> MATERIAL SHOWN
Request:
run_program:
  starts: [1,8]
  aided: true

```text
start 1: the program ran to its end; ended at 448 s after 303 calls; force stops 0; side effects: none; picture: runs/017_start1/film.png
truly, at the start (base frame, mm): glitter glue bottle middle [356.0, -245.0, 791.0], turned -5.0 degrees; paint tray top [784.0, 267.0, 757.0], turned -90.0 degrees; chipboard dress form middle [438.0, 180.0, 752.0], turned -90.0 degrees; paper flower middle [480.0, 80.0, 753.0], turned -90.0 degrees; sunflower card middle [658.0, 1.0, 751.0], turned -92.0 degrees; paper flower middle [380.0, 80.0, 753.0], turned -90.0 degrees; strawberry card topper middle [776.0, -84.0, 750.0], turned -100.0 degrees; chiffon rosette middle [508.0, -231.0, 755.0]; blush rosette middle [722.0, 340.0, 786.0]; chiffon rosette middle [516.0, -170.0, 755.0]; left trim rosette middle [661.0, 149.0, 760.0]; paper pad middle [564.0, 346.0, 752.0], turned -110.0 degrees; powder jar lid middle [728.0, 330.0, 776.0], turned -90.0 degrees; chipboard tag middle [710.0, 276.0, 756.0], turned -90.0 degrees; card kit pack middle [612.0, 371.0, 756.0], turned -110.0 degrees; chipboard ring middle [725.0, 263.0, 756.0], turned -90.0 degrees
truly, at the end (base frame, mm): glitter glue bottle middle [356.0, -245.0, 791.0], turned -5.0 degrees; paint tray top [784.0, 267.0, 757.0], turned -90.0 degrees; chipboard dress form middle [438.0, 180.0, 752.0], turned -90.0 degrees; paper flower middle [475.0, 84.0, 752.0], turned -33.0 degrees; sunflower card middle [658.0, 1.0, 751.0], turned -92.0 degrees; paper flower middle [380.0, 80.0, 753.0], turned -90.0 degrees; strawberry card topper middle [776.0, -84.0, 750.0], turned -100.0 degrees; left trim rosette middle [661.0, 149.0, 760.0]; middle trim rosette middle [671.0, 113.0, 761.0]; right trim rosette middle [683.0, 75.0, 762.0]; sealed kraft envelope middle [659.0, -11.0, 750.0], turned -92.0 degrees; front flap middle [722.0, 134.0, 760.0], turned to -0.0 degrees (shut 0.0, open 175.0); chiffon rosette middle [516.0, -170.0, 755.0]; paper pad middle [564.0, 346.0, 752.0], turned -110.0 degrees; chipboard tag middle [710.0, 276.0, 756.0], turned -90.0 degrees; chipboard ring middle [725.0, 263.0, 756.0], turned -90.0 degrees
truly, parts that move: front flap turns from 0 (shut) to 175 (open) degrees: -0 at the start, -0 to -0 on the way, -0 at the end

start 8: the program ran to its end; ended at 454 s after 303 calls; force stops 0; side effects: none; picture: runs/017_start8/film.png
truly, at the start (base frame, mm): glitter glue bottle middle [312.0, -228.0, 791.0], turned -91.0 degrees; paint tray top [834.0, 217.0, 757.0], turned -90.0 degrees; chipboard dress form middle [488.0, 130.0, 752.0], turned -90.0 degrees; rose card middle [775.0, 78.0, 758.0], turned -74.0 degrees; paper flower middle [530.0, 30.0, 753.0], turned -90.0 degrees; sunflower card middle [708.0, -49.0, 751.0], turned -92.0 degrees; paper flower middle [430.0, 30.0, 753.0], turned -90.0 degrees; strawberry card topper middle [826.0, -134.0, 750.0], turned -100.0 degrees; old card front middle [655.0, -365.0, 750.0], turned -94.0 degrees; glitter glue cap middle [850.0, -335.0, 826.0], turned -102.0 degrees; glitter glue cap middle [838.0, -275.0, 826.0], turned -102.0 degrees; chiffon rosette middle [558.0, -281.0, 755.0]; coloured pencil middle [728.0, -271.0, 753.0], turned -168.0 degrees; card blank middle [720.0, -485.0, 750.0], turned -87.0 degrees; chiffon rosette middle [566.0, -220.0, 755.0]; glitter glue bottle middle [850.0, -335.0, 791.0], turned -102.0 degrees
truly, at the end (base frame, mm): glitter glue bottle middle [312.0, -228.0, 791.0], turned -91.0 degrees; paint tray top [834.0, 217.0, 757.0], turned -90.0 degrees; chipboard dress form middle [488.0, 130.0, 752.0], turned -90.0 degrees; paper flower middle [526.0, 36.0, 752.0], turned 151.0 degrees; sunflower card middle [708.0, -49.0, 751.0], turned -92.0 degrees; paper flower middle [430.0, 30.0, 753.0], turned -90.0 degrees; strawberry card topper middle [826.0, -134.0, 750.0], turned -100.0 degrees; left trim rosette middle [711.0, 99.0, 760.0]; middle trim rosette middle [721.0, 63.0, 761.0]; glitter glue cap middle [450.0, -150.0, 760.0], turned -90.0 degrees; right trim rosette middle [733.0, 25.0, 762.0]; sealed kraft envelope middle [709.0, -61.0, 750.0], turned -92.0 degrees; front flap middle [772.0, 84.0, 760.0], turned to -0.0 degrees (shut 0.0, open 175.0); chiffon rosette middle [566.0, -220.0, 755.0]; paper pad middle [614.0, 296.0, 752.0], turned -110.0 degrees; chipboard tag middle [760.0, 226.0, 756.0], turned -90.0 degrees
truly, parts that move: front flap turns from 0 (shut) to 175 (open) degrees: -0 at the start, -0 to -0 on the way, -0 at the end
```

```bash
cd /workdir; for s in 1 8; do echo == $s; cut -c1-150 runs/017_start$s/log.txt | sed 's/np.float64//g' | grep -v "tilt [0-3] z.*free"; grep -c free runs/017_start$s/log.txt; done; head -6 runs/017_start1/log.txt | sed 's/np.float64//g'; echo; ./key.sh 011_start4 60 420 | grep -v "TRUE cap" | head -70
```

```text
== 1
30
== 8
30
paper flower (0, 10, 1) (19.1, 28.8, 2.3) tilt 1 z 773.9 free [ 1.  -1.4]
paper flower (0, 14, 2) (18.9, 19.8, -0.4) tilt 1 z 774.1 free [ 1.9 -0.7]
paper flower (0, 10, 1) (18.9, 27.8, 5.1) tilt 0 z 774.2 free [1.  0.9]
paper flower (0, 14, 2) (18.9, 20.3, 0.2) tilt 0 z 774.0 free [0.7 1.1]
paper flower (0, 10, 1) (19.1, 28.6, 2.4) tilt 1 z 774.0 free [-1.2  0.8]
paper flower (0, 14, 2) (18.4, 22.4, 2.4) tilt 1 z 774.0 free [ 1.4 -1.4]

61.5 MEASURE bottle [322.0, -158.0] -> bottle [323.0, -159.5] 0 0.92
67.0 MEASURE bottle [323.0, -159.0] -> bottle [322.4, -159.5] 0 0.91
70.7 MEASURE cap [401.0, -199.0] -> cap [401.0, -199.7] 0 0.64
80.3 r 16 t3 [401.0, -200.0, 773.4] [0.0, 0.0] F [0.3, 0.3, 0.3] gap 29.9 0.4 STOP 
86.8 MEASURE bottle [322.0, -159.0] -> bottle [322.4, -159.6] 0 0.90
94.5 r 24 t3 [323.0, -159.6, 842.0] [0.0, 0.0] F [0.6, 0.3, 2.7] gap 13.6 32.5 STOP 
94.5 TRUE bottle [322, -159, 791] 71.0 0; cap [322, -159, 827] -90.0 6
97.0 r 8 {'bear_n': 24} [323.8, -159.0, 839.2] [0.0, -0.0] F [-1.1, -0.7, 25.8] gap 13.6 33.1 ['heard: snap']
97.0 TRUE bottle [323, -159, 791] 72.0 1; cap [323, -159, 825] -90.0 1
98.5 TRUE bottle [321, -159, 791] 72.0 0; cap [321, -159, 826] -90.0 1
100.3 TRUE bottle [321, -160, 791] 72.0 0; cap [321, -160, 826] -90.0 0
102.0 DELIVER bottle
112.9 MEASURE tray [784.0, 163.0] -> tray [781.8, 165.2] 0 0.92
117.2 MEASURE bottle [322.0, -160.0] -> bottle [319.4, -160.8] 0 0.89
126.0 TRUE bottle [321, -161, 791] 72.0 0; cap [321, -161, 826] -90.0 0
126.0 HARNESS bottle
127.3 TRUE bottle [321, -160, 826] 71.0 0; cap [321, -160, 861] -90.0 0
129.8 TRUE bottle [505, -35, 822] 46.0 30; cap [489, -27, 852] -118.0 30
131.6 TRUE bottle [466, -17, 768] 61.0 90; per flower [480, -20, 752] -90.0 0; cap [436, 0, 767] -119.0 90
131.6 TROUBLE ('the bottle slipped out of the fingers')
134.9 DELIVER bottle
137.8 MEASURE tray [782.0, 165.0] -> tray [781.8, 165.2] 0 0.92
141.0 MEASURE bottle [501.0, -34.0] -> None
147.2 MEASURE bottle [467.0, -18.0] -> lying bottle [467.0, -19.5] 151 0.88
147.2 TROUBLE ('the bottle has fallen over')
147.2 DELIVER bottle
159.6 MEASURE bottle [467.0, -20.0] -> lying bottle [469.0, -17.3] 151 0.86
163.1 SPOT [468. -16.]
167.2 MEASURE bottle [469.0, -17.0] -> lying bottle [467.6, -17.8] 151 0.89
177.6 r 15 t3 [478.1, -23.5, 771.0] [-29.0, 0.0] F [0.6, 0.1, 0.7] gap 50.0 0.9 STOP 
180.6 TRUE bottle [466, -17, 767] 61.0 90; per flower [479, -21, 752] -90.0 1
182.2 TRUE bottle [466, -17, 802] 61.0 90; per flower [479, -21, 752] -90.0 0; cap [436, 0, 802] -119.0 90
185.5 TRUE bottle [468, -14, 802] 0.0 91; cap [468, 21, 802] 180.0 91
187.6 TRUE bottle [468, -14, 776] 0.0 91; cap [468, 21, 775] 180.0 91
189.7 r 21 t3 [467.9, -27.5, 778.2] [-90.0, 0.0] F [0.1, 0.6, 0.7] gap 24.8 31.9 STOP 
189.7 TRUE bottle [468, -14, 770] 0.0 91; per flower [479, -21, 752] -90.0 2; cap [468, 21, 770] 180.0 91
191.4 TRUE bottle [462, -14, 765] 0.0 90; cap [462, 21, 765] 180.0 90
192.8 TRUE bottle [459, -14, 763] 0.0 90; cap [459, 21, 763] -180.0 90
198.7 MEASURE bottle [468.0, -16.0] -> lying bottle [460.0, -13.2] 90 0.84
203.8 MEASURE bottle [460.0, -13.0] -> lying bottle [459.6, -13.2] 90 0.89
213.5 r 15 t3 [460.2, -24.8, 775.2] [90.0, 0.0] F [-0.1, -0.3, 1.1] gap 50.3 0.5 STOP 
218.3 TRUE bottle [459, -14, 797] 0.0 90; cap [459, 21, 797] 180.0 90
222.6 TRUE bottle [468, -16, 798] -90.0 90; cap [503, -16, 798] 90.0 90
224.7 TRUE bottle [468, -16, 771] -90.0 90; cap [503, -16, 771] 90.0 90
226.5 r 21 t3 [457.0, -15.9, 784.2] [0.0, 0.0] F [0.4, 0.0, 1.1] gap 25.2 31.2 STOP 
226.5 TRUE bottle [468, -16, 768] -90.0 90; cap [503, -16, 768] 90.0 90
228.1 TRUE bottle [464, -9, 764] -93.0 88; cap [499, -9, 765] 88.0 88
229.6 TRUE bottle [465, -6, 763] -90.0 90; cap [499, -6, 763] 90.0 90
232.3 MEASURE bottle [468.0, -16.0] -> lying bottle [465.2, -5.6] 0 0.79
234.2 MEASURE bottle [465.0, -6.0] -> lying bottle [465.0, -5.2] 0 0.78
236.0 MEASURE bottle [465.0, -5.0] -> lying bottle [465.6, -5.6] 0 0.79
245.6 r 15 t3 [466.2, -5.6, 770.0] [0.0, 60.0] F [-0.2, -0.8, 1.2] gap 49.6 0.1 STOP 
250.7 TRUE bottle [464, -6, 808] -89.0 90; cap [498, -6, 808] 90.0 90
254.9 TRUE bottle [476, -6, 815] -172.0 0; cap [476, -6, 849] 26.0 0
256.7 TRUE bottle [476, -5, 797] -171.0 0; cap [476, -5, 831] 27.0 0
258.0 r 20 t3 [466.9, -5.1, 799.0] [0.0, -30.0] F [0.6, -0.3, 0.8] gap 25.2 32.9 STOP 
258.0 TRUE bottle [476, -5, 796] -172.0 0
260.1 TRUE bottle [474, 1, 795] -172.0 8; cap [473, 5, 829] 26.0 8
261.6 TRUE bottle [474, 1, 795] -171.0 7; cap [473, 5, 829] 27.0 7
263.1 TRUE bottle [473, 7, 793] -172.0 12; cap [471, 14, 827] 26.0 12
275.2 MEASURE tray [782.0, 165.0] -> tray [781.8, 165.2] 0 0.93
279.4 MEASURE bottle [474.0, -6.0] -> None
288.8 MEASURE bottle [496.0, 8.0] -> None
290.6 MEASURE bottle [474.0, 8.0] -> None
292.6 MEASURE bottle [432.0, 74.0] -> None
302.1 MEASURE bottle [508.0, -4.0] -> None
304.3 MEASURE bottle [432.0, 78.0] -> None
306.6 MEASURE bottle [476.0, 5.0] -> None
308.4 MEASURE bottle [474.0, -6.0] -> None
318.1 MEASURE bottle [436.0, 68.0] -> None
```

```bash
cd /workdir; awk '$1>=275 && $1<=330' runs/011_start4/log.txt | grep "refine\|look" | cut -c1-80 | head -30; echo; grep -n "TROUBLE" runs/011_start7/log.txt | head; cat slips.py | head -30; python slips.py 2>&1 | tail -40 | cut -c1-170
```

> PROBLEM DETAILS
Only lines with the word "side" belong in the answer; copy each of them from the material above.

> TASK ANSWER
start 1: the program ran to its end; ended at 448 s after 303 calls; force stops 0; side effects: none; picture: runs/017_start1/film.png
start 8: the program ran to its end; ended at 454 s after 303 calls; force stops 0; side effects: none; picture: runs/017_start8/film.png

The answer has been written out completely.